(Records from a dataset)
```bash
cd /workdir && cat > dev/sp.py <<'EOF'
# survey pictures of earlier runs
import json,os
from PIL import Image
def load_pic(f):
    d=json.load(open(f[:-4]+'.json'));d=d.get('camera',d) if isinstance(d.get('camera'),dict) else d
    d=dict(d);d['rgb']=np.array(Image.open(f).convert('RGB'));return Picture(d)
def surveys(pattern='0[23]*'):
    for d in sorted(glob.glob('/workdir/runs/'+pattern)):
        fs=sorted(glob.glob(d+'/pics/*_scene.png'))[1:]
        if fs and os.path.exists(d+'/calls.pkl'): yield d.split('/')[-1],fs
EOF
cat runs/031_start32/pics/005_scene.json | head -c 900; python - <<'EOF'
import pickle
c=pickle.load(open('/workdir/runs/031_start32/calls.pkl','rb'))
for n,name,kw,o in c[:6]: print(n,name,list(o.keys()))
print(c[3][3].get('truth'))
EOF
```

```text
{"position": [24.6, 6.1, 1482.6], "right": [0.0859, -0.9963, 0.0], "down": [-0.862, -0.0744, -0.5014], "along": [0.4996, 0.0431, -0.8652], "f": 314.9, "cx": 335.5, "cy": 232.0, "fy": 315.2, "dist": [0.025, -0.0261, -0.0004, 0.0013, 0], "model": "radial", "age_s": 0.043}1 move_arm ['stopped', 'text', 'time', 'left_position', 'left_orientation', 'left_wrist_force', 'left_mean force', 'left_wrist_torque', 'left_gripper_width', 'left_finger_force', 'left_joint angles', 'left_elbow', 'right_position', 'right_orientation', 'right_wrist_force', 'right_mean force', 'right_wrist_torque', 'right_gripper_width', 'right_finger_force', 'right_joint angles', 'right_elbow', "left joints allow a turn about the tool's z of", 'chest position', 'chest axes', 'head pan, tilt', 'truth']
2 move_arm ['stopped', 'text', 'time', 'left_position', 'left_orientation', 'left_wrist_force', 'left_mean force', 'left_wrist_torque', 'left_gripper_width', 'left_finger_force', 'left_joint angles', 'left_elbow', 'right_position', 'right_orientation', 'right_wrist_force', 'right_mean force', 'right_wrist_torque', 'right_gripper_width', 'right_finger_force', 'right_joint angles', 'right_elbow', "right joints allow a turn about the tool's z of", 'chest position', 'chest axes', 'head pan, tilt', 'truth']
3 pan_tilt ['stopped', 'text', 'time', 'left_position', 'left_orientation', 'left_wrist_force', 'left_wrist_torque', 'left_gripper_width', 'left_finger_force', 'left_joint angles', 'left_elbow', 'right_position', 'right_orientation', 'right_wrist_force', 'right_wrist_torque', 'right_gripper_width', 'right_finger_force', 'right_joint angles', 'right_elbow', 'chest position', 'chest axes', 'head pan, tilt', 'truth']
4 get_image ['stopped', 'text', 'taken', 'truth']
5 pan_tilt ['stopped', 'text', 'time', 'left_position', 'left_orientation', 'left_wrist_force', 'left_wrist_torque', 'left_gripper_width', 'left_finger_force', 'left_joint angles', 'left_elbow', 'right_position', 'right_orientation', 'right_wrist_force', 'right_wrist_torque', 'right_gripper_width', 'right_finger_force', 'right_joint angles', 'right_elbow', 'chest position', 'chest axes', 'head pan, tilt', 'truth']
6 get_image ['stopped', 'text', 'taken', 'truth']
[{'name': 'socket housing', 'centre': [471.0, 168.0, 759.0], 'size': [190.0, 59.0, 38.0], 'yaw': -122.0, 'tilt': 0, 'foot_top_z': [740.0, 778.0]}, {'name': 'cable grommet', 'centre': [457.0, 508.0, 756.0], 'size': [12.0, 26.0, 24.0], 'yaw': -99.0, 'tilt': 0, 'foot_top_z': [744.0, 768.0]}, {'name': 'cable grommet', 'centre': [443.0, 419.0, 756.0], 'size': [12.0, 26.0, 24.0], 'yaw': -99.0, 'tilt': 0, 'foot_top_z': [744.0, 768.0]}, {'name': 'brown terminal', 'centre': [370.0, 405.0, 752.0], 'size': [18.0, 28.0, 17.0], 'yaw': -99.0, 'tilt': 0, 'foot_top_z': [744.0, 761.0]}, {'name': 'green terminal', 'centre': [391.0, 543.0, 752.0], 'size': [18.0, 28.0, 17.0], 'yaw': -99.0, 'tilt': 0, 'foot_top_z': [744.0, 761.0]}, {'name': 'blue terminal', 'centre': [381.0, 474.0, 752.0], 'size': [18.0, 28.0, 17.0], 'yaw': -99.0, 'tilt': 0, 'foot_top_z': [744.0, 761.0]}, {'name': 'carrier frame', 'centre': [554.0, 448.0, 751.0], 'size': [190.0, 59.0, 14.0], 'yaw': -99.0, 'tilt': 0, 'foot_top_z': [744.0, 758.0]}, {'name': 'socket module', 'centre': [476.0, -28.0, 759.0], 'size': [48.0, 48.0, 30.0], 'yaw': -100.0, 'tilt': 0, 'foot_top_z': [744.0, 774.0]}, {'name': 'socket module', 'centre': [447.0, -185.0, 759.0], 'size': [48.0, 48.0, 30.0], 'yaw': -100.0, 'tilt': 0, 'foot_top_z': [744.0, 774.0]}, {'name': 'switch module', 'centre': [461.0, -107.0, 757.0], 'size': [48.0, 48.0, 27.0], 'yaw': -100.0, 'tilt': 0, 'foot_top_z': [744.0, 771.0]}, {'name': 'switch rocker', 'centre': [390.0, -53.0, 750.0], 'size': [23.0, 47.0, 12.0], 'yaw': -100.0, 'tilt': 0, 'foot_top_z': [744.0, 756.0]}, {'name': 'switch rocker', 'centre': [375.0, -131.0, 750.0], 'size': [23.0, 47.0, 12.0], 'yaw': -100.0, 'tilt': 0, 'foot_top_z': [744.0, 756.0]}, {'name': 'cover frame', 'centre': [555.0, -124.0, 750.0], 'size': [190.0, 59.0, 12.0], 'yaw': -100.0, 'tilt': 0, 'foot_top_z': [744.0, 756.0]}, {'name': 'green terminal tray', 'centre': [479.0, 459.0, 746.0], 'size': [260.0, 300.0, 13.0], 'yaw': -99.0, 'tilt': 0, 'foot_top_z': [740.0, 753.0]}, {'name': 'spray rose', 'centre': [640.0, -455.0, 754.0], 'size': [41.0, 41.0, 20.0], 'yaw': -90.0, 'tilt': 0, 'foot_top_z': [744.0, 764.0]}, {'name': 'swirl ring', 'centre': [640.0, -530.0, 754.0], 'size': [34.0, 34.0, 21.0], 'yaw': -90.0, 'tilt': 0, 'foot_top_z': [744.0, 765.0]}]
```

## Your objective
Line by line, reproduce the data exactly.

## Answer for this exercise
```bash
cd /workdir && cat > dev/sp.py <<'EOF'
# survey pictures of earlier runs
import json,os
from PIL import Image
def load_pic(f):
    d=json.load(open(f[:-4]+'.json'));d=d.get('camera',d) if isinstance(d.get('camera'),dict) else d
    d=dict(d);d['rgb']=np.array(Image.open(f).convert('RGB'));return Picture(d)
def surveys(pattern='0[23]*'):
    for d in sorted(glob.glob('/workdir/runs/'+pattern)):
        fs=sorted(glob.glob(d+'/pics/*_scene.png'))[1:]
        if fs and os.path.exists(d+'/calls.pkl'): yield d.split('/')[-1],fs
EOF
cat runs/031_start32/pics/005_scene.json | head -c 900; python - <<'EOF'
import pickle
c=pickle.load(open('/workdir/runs/031_start32/calls.pkl','rb'))
for n,name,kw,o in c[:6]: print(n,name,list(o.keys()))
print(c[3][3].get('truth'))
EOF
```

```text
{"position": [24.6, 6.1, 1482.6], "right": [0.0859, -0.9963, 0.0], "down": [-0.862, -0.0744, -0.5014], "along": [0.4996, 0.0431, -0.8652], "f": 314.9, "cx": 335.5, "cy": 232.0, "fy": 315.2, "dist": [0.025, -0.0261, -0.0004, 0.0013, 0], "model": "radial", "age_s": 0.043}1 move_arm ['stopped', 'text', 'time', 'left_position', 'left_orientation', 'left_wrist_force', 'left_mean force', 'left_wrist_torque', 'left_gripper_width', 'left_finger_force', 'left_joint angles', 'left_elbow', 'right_position', 'right_orientation', 'right_wrist_force', 'right_mean force', 'right_wrist_torque', 'right_gripper_width', 'right_finger_force', 'right_joint angles', 'right_elbow', "left joints allow a turn about the tool's z of", 'chest position', 'chest axes', 'head pan, tilt', 'truth']
2 move_arm ['stopped', 'text', 'time', 'left_position', 'left_orientation', 'left_wrist_force', 'left_mean force', 'left_wrist_torque', 'left_gripper_width', 'left_finger_force', 'left_joint angles', 'left_elbow', 'right_position', 'right_orientation', 'right_wrist_force', 'right_mean force', 'right_wrist_torque', 'right_gripper_width', 'right_finger_force', 'right_joint angles', 'right_elbow', "right joints allow a turn about the tool's z of", 'chest position', 'chest axes', 'head pan, tilt', 'truth']
3 pan_tilt ['stopped', 'text', 'time', 'left_position', 'left_orientation', 'left_wrist_force', 'left_wrist_torque', 'left_gripper_width', 'left_finger_force', 'left_joint angles', 'left_elbow', 'right_position', 'right_orientation', 'right_wrist_force', 'right_wrist_torque', 'right_gripper_width', 'right_finger_force', 'right_joint angles', 'right_elbow', 'chest position', 'chest axes', 'head pan, tilt', 'truth']
4 get_image ['stopped', 'text', 'taken', 'truth']
5 pan_tilt ['stopped', 'text', 'time', 'left_position', 'left_orientation', 'left_wrist_force', 'left_wrist_torque', 'left_gripper_width', 'left_finger_force', 'left_joint angles', 'left_elbow', 'right_position', 'right_orientation', 'right_wrist_force', 'right_wrist_torque', 'right_gripper_width', 'right_finger_force', 'right_joint angles', 'right_elbow', 'chest position', 'chest axes', 'head pan, tilt', 'truth']
6 get_image ['stopped', 'text', 'taken', 'truth']
[{'name': 'socket housing', 'centre': [471.0, 168.0, 759.0], 'size': [190.0, 59.0, 38.0], 'yaw': -122.0, 'tilt': 0, 'foot_top_z': [740.0, 778.0]}, {'name': 'cable grommet', 'centre': [457.0, 508.0, 756.0], 'size': [12.0, 26.0, 24.0], 'yaw': -99.0, 'tilt': 0, 'foot_top_z': [744.0, 768.0]}, {'name': 'cable grommet', 'centre': [443.0, 419.0, 756.0], 'size': [12.0, 26.0, 24.0], 'yaw': -99.0, 'tilt': 0, 'foot_top_z': [744.0, 768.0]}, {'name': 'brown terminal', 'centre': [370.0, 405.0, 752.0], 'size': [18.0, 28.0, 17.0], 'yaw': -99.0, 'tilt': 0, 'foot_top_z': [744.0, 761.0]}, {'name': 'green terminal', 'centre': [391.0, 543.0, 752.0], 'size': [18.0, 28.0, 17.0], 'yaw': -99.0, 'tilt': 0, 'foot_top_z': [744.0, 761.0]}, {'name': 'blue terminal', 'centre': [381.0, 474.0, 752.0], 'size': [18.0, 28.0, 17.0], 'yaw': -99.0, 'tilt': 0, 'foot_top_z': [744.0, 761.0]}, {'name': 'carrier frame', 'centre': [554.0, 448.0, 751.0], 'size': [190.0, 59.0, 14.0], 'yaw': -99.0, 'tilt': 0, 'foot_top_z': [744.0, 758.0]}, {'name': 'socket module', 'centre': [476.0, -28.0, 759.0], 'size': [48.0, 48.0, 30.0], 'yaw': -100.0, 'tilt': 0, 'foot_top_z': [744.0, 774.0]}, {'name': 'socket module', 'centre': [447.0, -185.0, 759.0], 'size': [48.0, 48.0, 30.0], 'yaw': -100.0, 'tilt': 0, 'foot_top_z': [744.0, 774.0]}, {'name': 'switch module', 'centre': [461.0, -107.0, 757.0], 'size': [48.0, 48.0, 27.0], 'yaw': -100.0, 'tilt': 0, 'foot_top_z': [744.0, 771.0]}, {'name': 'switch rocker', 'centre': [390.0, -53.0, 750.0], 'size': [23.0, 47.0, 12.0], 'yaw': -100.0, 'tilt': 0, 'foot_top_z': [744.0, 756.0]}, {'name': 'switch rocker', 'centre': [375.0, -131.0, 750.0], 'size': [23.0, 47.0, 12.0], 'yaw': -100.0, 'tilt': 0, 'foot_top_z': [744.0, 756.0]}, {'name': 'cover frame', 'centre': [555.0, -124.0, 750.0], 'size': [190.0, 59.0, 12.0], 'yaw': -100.0, 'tilt': 0, 'foot_top_z': [744.0, 756.0]}, {'name': 'green terminal tray', 'centre': [479.0, 459.0, 746.0], 'size': [260.0, 300.0, 13.0], 'yaw': -99.0, 'tilt': 0, 'foot_top_z': [740.0, 753.0]}, {'name': 'spray rose', 'centre': [640.0, -455.0, 754.0], 'size': [41.0, 41.0, 20.0], 'yaw': -90.0, 'tilt': 0, 'foot_top_z': [744.0, 764.0]}, {'name': 'swirl ring', 'centre': [640.0, -530.0, 754.0], 'size': [34.0, 34.0, 21.0], 'yaw': -90.0, 'tilt': 0, 'foot_top_z': [744.0, 765.0]}]
```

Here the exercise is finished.